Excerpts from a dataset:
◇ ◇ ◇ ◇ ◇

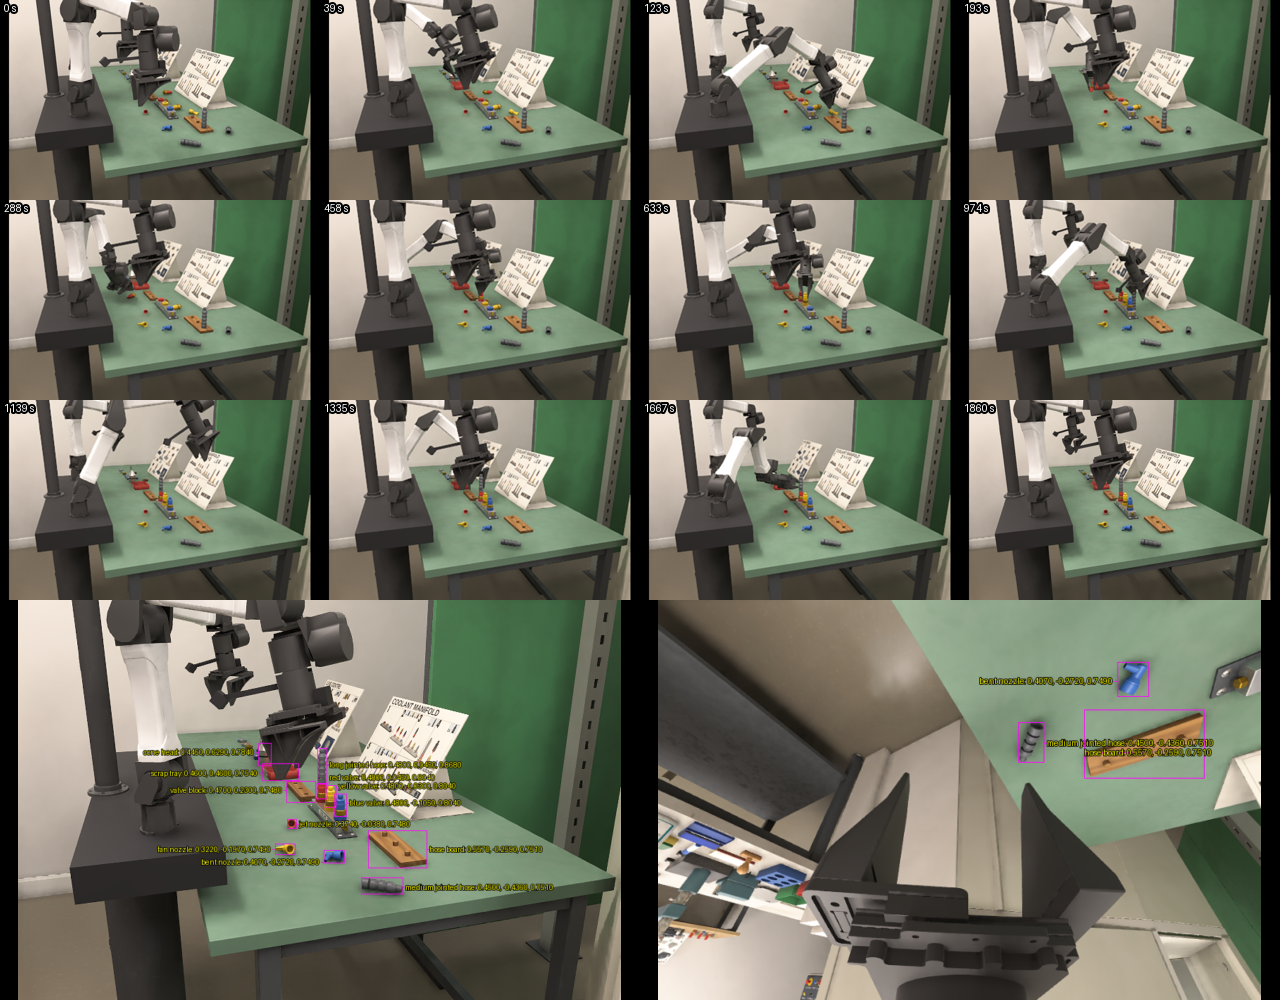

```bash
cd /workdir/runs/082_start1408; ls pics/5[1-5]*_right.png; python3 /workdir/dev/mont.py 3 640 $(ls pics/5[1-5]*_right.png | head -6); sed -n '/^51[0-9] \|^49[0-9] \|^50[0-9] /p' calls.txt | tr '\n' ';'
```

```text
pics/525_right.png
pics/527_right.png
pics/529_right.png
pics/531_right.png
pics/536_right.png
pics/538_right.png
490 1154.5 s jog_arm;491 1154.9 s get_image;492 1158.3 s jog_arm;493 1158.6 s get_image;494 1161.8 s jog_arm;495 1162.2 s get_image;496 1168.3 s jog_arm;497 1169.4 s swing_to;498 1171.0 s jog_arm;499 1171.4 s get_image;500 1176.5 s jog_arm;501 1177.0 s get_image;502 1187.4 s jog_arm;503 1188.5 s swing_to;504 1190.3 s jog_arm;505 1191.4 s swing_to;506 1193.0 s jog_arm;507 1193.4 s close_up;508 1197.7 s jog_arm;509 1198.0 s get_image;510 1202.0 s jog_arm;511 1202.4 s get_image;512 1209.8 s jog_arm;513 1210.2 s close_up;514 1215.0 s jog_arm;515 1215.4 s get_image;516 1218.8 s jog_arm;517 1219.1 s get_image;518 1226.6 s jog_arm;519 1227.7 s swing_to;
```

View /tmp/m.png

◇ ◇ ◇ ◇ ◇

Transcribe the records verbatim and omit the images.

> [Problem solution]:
```bash
cd /workdir/runs/082_start1408; ls pics/5[1-5]*_right.png; python3 /workdir/dev/mont.py 3 640 $(ls pics/5[1-5]*_right.png | head -6); sed -n '/^51[0-9] \|^49[0-9] \|^50[0-9] /p' calls.txt | tr '\n' ';'
```

```text
pics/525_right.png
pics/527_right.png
pics/529_right.png
pics/531_right.png
pics/536_right.png
pics/538_right.png
490 1154.5 s jog_arm;491 1154.9 s get_image;492 1158.3 s jog_arm;493 1158.6 s get_image;494 1161.8 s jog_arm;495 1162.2 s get_image;496 1168.3 s jog_arm;497 1169.4 s swing_to;498 1171.0 s jog_arm;499 1171.4 s get_image;500 1176.5 s jog_arm;501 1177.0 s get_image;502 1187.4 s jog_arm;503 1188.5 s swing_to;504 1190.3 s jog_arm;505 1191.4 s swing_to;506 1193.0 s jog_arm;507 1193.4 s close_up;508 1197.7 s jog_arm;509 1198.0 s get_image;510 1202.0 s jog_arm;511 1202.4 s get_image;512 1209.8 s jog_arm;513 1210.2 s close_up;514 1215.0 s jog_arm;515 1215.4 s get_image;516 1218.8 s jog_arm;517 1219.1 s get_image;518 1226.6 s jog_arm;519 1227.7 s swing_to;
```

View /tmp/m.png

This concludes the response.